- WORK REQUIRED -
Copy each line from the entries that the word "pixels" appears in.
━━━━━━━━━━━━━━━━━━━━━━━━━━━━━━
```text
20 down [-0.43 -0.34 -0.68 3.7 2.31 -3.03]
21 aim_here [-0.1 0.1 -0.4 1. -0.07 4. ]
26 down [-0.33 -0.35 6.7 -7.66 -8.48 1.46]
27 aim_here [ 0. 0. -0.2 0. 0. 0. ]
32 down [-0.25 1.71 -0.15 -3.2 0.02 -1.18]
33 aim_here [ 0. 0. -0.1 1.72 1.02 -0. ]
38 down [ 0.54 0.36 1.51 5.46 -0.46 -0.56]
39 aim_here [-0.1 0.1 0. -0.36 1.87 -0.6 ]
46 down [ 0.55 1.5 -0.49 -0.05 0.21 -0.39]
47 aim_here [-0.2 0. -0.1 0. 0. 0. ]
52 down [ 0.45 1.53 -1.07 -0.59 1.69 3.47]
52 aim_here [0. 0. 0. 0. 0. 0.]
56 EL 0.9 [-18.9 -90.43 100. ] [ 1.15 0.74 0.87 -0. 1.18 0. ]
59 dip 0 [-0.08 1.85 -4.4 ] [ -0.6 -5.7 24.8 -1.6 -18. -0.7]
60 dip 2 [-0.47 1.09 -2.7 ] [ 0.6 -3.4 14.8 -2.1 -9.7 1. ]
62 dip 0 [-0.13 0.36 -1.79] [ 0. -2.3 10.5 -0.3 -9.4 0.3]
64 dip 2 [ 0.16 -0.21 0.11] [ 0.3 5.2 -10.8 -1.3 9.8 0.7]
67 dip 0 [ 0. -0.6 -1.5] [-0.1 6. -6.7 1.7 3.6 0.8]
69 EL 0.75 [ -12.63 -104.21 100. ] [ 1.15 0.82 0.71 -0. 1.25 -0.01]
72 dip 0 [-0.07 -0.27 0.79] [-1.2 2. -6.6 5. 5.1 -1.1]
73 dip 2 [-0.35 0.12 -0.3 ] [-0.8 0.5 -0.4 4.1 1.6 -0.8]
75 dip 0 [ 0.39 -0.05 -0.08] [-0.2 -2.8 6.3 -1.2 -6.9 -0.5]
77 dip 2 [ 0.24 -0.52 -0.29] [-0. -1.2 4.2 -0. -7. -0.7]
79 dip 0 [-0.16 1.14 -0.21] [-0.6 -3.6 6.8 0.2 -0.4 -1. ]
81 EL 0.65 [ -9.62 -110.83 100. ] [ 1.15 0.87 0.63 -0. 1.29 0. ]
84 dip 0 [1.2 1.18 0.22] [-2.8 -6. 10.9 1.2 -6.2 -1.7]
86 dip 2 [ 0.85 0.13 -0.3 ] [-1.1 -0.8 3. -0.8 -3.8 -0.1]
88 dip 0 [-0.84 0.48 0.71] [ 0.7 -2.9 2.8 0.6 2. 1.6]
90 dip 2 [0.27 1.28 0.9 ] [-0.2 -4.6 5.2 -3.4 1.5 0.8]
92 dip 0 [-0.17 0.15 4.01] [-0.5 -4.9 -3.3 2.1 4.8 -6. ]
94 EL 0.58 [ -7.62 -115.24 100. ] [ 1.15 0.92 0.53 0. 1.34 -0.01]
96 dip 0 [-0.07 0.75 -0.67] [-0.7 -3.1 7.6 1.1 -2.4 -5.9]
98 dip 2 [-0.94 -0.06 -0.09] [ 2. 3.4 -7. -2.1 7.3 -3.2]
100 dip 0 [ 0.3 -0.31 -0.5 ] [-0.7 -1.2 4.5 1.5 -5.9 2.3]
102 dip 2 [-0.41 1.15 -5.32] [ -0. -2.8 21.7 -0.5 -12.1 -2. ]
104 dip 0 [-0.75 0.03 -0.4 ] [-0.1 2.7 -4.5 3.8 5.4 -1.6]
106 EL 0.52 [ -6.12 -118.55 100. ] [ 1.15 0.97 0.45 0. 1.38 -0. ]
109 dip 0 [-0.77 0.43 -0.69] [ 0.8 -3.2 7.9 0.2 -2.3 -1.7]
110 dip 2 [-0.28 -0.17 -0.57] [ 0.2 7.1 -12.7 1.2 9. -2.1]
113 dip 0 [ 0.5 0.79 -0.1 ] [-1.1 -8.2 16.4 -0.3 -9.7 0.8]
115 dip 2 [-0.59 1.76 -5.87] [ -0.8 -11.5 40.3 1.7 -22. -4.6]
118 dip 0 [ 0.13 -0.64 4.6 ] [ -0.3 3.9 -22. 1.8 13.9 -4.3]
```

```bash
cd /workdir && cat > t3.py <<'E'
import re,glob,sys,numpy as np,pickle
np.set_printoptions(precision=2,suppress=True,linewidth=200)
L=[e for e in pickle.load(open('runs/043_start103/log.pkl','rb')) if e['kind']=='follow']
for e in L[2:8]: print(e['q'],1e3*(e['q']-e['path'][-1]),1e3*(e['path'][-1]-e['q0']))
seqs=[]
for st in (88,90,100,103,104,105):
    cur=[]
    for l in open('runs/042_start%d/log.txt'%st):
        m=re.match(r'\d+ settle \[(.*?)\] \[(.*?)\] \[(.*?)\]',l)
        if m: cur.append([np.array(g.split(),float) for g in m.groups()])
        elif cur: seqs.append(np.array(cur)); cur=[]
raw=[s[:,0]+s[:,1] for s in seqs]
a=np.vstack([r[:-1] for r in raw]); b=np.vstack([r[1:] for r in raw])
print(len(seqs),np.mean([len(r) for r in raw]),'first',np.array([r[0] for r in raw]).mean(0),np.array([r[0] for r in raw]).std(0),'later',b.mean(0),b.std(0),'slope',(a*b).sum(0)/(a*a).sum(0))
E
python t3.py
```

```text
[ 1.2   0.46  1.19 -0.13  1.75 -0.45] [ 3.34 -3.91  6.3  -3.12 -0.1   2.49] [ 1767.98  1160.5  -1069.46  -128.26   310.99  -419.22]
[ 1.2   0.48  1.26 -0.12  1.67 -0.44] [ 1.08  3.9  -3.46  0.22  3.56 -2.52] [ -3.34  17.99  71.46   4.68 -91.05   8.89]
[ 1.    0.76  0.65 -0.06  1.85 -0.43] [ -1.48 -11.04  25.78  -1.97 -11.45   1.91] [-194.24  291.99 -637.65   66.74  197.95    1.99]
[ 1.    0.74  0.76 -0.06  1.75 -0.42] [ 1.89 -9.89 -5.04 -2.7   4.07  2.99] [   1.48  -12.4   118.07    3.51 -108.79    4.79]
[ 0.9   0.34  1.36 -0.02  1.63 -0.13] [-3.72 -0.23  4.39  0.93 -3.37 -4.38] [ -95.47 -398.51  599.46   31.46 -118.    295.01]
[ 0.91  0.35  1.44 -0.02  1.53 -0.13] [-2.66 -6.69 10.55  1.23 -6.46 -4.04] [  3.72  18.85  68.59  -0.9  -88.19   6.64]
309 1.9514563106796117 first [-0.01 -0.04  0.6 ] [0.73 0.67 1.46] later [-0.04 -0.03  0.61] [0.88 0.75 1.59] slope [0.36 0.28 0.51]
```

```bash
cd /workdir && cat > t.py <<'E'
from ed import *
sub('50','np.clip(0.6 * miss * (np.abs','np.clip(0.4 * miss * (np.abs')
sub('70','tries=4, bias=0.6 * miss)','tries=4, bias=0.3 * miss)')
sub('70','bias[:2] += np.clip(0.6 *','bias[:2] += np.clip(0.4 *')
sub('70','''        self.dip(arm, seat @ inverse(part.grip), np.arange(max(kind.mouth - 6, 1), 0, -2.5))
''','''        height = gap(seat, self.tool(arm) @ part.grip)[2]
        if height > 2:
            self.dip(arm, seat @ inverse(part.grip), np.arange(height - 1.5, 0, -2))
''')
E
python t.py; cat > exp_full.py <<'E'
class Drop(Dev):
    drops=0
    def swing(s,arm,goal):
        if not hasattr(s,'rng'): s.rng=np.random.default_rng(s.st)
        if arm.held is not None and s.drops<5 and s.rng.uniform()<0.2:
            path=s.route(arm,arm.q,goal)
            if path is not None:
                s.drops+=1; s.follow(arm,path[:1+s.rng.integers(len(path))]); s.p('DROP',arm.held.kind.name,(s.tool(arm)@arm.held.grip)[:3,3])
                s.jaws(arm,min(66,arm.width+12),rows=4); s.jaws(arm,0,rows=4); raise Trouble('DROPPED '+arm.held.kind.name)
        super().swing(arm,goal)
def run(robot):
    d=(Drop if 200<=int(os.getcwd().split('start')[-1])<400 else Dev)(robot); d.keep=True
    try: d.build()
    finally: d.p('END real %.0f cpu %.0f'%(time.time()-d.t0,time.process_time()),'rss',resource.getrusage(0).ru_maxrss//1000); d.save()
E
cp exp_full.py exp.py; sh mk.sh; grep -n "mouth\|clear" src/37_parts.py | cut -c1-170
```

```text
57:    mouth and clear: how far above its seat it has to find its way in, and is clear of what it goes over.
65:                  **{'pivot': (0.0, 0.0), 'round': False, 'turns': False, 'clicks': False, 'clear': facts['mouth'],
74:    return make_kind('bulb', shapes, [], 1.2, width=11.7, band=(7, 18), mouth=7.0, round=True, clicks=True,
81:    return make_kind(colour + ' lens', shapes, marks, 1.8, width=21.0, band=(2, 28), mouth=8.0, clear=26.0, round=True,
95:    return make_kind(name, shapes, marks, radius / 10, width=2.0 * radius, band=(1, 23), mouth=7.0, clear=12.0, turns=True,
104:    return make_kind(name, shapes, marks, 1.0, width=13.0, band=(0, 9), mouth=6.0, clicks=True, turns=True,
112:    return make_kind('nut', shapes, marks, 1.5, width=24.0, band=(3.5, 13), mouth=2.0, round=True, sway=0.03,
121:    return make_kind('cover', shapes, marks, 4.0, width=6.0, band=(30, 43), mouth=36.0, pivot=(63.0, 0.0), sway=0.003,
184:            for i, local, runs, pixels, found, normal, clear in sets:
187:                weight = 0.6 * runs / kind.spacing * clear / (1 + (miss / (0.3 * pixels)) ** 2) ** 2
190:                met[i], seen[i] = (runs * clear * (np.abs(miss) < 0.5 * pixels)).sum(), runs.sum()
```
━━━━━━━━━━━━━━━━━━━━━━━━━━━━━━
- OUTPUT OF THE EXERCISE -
184:            for i, local, runs, pixels, found, normal, clear in sets:
187:                weight = 0.6 * runs / kind.spacing * clear / (1 + (miss / (0.3 * pixels)) ** 2) ** 2
190:                met[i], seen[i] = (runs * clear * (np.abs(miss) < 0.5 * pixels)).sum(), runs.sum()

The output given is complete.